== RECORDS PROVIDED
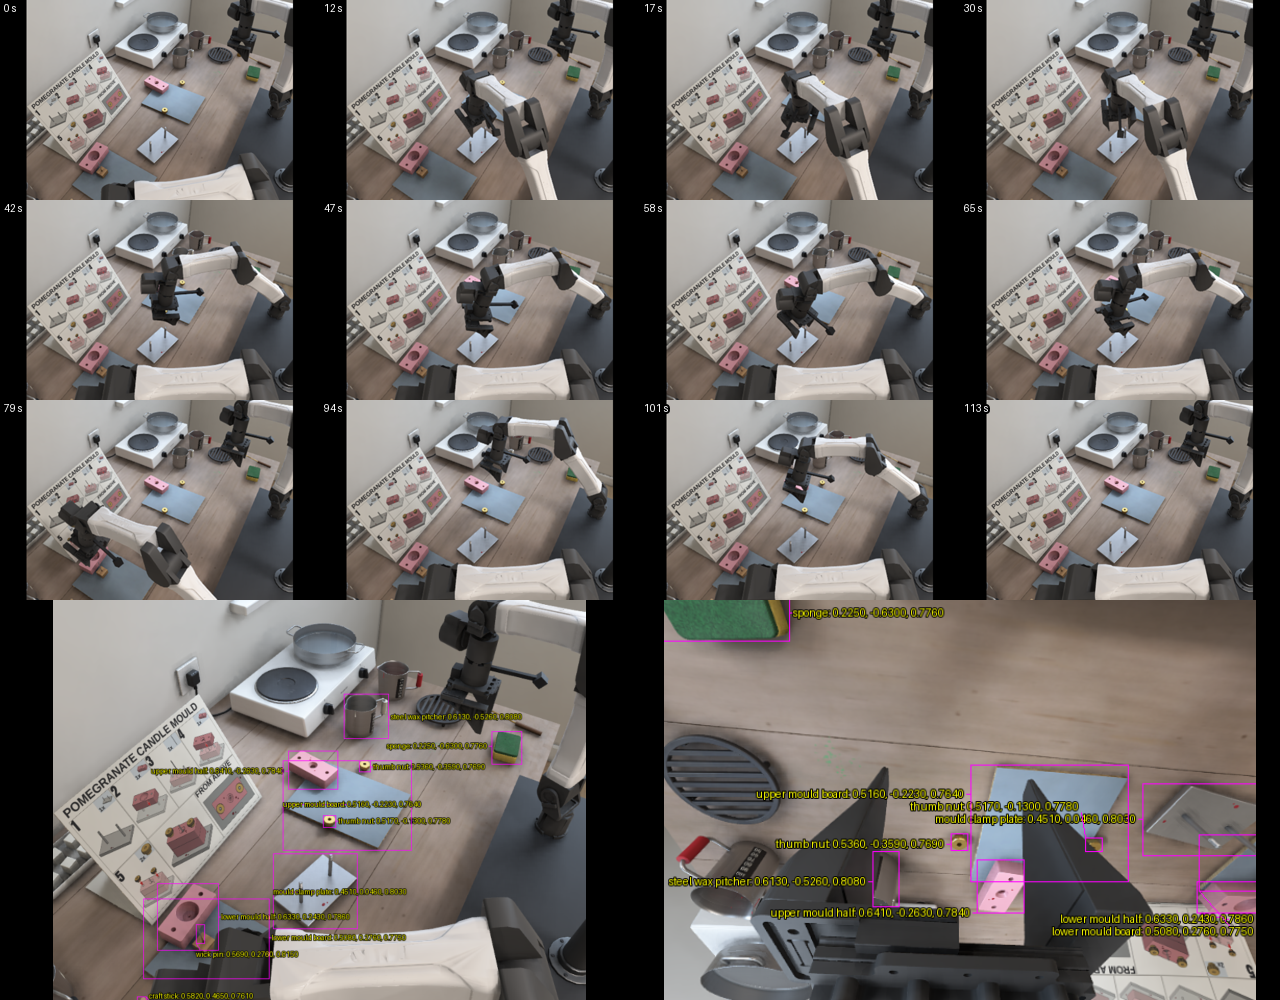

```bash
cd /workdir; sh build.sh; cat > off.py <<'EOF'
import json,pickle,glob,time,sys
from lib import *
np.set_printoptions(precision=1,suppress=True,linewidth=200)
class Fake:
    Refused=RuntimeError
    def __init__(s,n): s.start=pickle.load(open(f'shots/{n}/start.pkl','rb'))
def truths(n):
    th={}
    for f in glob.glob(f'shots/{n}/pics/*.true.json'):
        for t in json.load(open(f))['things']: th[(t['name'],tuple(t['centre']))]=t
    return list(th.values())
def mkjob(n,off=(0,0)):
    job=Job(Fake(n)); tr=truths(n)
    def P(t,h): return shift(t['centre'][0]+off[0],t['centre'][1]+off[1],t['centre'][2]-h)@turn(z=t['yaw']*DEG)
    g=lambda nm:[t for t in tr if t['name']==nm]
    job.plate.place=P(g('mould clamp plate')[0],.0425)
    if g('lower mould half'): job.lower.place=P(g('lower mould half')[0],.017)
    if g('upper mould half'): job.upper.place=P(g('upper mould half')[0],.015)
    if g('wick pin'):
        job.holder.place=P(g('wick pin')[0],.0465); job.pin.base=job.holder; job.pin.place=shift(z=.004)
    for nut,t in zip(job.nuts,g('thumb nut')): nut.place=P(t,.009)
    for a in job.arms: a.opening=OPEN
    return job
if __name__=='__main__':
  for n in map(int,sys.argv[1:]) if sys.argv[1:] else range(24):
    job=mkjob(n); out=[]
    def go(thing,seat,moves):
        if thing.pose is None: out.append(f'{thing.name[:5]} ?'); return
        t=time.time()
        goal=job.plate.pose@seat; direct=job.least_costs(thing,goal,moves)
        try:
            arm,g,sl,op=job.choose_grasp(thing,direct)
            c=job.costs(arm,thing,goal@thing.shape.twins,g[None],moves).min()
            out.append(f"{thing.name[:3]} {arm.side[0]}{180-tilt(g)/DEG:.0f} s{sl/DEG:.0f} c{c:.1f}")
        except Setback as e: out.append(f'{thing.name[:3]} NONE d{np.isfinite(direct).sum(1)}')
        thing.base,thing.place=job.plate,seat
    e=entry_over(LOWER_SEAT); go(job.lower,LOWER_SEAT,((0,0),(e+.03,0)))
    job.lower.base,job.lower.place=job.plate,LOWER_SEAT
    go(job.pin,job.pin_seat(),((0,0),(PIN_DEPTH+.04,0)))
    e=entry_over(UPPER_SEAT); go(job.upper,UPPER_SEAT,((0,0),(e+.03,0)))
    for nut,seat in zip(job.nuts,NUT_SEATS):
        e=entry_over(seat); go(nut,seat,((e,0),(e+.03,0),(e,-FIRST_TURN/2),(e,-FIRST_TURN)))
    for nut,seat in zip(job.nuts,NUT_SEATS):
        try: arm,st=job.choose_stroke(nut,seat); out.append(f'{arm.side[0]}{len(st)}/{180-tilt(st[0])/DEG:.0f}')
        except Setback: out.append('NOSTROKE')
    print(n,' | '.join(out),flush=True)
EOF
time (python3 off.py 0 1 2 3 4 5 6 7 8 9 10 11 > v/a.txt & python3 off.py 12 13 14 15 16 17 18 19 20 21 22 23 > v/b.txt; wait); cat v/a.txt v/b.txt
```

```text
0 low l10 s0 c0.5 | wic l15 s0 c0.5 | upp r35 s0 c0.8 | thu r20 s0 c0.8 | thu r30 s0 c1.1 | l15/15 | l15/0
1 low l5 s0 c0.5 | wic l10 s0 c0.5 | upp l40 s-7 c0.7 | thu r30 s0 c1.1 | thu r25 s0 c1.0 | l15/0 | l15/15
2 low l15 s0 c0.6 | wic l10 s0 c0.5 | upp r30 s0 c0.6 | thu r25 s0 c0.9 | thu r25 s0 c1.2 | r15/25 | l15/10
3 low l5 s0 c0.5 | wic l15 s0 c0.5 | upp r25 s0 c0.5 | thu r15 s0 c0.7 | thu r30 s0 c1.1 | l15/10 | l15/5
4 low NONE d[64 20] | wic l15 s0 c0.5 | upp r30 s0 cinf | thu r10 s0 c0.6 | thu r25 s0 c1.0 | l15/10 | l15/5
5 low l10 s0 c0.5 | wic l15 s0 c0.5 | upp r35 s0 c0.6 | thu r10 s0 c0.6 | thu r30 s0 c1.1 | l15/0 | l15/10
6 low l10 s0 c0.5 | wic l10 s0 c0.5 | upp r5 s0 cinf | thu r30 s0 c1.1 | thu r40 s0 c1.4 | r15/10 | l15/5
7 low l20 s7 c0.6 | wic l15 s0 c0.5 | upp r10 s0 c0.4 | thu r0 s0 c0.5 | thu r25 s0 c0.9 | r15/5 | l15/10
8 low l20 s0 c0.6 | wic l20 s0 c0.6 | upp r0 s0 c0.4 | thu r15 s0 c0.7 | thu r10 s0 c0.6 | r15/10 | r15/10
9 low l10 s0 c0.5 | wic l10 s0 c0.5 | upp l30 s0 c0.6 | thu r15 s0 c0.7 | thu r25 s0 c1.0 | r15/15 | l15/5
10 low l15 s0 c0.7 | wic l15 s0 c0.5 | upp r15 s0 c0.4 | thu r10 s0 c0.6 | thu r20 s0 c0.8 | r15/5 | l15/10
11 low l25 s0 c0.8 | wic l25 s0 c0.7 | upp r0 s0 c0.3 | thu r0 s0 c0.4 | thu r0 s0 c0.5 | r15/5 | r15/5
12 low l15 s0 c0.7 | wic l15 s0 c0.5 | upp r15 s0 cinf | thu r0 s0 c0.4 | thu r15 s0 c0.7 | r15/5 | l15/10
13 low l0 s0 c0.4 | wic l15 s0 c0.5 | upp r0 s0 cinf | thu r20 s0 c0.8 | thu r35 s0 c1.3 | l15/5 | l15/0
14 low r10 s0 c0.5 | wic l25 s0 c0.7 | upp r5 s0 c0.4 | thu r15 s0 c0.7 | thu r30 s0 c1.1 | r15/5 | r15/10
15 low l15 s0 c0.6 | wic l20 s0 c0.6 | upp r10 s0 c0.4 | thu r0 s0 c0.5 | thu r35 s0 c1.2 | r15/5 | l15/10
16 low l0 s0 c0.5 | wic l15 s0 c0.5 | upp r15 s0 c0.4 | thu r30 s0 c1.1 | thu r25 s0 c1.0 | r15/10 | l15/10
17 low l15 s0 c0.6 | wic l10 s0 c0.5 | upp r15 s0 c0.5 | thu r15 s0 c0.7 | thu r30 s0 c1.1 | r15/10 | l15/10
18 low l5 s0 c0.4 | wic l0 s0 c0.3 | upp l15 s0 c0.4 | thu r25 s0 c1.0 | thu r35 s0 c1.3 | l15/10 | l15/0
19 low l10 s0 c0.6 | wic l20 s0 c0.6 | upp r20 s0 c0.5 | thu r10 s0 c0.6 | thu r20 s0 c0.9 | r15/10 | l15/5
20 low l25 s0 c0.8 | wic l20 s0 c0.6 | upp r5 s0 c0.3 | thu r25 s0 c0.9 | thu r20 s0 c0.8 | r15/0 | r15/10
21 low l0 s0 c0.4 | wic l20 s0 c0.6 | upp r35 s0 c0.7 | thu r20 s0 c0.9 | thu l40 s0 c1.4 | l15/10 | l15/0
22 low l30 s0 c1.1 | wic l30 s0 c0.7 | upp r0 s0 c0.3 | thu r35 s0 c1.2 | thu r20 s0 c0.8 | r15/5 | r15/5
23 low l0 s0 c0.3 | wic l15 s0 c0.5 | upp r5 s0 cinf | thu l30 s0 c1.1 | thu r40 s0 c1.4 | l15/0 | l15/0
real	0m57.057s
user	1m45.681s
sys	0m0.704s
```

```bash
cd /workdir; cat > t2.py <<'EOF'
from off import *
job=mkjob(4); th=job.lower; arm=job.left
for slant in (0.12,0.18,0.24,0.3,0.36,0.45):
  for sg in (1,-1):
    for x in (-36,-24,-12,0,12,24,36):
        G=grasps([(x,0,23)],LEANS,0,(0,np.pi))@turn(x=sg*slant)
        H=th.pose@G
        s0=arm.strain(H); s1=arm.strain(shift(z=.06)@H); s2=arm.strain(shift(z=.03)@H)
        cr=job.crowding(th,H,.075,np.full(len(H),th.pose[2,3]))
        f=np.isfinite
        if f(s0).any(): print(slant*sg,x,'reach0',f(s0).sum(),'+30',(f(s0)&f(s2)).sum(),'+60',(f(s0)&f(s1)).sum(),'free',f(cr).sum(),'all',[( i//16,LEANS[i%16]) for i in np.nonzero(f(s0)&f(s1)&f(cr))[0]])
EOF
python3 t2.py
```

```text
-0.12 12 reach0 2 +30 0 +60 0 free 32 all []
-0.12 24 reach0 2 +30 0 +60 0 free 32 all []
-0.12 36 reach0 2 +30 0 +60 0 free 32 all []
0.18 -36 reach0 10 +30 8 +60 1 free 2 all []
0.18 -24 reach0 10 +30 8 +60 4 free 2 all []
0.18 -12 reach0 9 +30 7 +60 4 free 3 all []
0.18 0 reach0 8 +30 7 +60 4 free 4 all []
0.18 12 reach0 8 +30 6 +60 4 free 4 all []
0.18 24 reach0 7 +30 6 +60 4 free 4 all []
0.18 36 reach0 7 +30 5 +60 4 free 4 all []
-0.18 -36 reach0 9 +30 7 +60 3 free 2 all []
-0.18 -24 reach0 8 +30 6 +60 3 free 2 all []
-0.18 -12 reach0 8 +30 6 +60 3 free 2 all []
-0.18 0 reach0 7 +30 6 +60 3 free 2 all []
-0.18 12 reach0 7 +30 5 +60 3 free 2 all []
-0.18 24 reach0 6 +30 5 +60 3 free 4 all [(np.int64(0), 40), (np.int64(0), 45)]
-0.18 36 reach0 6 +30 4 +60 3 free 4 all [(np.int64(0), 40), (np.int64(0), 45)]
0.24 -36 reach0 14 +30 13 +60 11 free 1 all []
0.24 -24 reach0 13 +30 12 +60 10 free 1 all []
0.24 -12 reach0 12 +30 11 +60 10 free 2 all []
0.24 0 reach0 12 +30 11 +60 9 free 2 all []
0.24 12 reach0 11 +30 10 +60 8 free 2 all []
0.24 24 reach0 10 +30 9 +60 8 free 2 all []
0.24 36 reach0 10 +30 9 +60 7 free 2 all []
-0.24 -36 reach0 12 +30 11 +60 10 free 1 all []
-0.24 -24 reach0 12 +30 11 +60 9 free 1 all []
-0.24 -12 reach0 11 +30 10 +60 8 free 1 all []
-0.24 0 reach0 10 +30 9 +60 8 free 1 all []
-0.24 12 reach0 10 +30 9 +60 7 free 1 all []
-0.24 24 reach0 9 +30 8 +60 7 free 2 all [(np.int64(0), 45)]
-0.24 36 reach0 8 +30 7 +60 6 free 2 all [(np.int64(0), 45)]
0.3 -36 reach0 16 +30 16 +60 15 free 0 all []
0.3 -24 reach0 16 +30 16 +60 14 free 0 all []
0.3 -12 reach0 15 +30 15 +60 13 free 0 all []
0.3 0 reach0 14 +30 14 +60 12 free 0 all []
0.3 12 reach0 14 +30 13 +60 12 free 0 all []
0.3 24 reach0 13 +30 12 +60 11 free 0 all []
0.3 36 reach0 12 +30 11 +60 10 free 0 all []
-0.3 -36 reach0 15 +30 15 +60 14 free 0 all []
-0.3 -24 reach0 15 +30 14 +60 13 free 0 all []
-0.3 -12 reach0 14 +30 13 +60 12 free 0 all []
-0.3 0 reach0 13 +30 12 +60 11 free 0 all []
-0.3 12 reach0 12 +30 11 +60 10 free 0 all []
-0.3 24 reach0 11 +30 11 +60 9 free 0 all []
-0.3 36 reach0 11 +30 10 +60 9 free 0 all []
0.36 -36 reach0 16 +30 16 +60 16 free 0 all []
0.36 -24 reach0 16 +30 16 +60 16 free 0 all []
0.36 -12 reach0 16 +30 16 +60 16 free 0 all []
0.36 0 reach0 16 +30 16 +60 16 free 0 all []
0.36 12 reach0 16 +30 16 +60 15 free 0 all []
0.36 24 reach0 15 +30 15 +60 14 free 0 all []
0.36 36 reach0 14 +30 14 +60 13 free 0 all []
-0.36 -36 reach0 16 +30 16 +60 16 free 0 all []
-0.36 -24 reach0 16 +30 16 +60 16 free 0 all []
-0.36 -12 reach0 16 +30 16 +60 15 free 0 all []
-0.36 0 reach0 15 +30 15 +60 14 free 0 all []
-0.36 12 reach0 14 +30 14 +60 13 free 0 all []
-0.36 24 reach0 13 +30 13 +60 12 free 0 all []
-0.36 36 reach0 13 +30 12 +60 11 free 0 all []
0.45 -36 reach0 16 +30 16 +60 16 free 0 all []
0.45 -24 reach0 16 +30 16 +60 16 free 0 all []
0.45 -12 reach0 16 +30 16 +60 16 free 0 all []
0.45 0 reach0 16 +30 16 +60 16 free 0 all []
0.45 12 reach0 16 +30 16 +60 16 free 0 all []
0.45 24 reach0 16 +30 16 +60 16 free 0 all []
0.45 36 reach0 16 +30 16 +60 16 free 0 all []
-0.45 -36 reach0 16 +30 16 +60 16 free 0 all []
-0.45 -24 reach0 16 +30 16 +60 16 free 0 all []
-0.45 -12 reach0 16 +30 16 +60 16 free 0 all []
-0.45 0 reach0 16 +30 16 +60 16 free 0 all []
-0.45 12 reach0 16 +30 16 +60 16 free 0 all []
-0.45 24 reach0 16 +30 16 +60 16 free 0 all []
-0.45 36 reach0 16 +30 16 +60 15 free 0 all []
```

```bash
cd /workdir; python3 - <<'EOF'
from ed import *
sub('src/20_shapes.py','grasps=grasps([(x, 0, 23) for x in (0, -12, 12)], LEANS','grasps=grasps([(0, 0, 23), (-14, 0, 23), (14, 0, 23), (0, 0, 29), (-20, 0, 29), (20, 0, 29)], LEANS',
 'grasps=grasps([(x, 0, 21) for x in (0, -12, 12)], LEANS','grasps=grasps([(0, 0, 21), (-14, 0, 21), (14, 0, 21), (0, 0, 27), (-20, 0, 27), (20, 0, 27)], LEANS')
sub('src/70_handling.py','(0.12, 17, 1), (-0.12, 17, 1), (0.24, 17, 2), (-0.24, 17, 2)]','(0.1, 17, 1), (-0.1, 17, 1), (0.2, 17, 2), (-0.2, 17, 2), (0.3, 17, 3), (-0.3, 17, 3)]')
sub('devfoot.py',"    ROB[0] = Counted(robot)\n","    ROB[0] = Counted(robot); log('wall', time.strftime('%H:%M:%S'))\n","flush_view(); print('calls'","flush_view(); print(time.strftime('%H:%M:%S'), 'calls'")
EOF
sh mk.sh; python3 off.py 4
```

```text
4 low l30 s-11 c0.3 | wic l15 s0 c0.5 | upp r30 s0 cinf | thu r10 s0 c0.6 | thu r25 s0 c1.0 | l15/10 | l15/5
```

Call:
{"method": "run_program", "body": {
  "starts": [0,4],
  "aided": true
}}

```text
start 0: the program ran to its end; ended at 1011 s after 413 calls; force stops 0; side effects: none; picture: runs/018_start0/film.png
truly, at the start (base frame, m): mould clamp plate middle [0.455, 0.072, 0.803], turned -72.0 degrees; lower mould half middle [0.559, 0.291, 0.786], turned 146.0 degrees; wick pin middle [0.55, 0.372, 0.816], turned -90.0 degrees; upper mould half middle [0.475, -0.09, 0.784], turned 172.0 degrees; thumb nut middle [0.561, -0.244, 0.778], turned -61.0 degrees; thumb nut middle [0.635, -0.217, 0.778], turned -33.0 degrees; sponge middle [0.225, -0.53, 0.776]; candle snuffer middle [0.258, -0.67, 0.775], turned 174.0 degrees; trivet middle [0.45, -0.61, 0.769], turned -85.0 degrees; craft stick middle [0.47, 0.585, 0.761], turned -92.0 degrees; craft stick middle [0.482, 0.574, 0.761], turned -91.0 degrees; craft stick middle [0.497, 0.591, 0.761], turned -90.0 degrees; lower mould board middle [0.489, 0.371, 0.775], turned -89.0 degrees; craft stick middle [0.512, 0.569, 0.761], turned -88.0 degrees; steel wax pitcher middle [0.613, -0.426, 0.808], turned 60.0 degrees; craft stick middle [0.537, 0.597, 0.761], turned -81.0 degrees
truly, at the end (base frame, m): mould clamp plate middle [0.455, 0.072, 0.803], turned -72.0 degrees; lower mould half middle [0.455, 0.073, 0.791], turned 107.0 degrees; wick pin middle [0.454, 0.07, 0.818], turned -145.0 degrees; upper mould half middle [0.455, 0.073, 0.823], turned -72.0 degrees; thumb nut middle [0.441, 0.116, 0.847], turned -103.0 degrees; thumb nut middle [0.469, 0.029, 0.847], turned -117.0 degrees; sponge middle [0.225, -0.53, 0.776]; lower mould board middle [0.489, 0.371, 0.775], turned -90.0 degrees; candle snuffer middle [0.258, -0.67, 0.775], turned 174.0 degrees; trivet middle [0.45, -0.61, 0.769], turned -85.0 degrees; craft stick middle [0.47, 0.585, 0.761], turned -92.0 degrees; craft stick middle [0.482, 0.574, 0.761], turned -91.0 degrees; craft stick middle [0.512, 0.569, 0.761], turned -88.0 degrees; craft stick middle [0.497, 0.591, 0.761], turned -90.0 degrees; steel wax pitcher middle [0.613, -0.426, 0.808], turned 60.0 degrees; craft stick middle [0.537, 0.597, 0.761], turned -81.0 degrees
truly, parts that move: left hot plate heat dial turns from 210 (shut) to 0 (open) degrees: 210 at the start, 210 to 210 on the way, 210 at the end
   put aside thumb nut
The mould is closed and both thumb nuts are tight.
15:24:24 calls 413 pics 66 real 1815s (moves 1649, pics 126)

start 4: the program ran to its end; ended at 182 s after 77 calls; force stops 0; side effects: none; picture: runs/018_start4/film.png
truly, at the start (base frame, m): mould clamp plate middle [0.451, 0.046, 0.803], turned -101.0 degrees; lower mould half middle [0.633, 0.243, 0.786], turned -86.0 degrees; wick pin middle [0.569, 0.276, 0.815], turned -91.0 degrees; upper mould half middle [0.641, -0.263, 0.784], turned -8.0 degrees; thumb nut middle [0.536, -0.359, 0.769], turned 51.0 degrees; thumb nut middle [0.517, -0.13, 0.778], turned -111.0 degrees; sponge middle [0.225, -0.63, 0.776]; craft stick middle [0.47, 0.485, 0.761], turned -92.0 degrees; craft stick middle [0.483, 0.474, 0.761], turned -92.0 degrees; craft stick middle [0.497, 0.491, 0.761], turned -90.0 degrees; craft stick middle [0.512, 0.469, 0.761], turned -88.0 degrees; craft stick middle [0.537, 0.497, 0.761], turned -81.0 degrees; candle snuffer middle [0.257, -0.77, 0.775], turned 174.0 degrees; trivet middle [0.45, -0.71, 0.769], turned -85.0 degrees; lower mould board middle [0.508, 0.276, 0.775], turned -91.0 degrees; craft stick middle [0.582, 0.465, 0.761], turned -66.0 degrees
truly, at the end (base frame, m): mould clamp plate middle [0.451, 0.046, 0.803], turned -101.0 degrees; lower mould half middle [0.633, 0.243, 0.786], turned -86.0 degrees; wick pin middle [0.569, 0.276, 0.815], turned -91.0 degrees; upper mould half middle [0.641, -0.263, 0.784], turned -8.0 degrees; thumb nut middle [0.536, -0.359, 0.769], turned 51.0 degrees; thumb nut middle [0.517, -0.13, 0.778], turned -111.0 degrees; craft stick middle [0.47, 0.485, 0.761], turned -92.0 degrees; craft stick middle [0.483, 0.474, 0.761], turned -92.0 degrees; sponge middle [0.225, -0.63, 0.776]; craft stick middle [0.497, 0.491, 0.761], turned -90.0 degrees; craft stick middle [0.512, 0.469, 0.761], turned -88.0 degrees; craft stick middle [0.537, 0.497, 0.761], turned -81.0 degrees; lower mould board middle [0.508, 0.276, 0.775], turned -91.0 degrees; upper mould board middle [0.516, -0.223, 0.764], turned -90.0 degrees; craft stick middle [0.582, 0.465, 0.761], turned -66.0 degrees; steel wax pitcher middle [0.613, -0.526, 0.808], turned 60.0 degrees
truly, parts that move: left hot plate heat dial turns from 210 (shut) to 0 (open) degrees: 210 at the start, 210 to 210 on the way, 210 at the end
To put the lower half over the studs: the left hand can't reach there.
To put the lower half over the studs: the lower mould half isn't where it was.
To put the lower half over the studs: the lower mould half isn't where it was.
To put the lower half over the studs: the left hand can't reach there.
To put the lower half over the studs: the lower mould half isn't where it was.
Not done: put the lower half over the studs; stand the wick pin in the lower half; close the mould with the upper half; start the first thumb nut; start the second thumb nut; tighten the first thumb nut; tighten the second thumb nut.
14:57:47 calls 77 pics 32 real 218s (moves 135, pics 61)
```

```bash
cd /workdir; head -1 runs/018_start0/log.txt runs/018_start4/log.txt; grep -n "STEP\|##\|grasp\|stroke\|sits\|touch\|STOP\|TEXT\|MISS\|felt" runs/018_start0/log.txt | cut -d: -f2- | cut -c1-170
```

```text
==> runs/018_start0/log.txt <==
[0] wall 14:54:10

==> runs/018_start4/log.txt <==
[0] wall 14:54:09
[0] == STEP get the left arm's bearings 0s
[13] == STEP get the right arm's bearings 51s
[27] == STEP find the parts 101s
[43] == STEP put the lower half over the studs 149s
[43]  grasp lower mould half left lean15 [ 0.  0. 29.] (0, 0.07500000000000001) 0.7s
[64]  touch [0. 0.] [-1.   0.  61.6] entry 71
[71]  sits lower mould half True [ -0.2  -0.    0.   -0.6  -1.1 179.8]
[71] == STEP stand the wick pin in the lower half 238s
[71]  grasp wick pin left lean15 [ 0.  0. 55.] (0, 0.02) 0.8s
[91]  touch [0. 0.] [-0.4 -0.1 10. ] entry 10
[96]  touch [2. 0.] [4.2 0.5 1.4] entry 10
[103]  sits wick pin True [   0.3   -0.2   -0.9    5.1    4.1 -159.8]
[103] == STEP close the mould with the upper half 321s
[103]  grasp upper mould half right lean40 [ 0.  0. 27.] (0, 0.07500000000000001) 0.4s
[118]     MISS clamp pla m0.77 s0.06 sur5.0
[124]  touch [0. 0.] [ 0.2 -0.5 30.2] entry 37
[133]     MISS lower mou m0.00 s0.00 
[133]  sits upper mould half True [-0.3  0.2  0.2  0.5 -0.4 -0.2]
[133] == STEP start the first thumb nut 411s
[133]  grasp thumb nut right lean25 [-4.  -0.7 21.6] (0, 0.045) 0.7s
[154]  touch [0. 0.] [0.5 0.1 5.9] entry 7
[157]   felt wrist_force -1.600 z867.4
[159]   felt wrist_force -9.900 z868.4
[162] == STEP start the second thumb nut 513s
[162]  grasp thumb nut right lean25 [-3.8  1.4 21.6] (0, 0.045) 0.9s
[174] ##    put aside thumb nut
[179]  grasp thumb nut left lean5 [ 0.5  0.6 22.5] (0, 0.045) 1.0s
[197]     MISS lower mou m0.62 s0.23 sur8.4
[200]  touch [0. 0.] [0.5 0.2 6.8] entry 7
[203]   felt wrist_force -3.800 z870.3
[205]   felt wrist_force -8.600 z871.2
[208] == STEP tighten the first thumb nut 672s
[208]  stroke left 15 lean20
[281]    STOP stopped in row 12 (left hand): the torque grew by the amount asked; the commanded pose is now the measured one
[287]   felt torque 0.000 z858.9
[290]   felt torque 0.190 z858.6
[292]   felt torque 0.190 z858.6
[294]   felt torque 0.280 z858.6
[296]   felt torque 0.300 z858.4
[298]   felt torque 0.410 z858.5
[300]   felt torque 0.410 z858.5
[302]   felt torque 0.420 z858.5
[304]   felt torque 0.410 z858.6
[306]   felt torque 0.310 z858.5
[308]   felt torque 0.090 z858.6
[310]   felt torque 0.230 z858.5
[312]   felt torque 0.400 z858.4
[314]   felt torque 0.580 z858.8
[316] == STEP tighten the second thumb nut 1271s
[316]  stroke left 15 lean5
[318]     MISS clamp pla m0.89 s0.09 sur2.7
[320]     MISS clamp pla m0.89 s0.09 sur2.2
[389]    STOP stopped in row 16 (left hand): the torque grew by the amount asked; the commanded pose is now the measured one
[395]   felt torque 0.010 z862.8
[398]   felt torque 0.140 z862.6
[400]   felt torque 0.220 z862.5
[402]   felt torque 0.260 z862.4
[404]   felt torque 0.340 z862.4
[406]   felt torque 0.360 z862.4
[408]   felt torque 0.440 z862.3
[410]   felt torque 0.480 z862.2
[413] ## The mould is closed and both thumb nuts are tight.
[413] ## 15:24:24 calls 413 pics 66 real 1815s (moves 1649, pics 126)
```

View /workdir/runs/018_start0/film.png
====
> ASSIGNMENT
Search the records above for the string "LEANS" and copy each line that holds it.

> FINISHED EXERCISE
        G=grasps([(x,0,23)],LEANS,0,(0,np.pi))@turn(x=sg*slant)
        if f(s0).any(): print(slant*sg,x,'reach0',f(s0).sum(),'+30',(f(s0)&f(s2)).sum(),'+60',(f(s0)&f(s1)).sum(),'free',f(cr).sum(),'all',[( i//16,LEANS[i%16]) for i in np.nonzero(f(s0)&f(s1)&f(cr))[0]])
sub('src/20_shapes.py','grasps=grasps([(x, 0, 23) for x in (0, -12, 12)], LEANS','grasps=grasps([(0, 0, 23), (-14, 0, 23), (14, 0, 23), (0, 0, 29), (-20, 0, 29), (20, 0, 29)], LEANS',
 'grasps=grasps([(x, 0, 21) for x in (0, -12, 12)], LEANS','grasps=grasps([(0, 0, 21), (-14, 0, 21), (14, 0, 21), (0, 0, 27), (-20, 0, 27), (20, 0, 27)], LEANS')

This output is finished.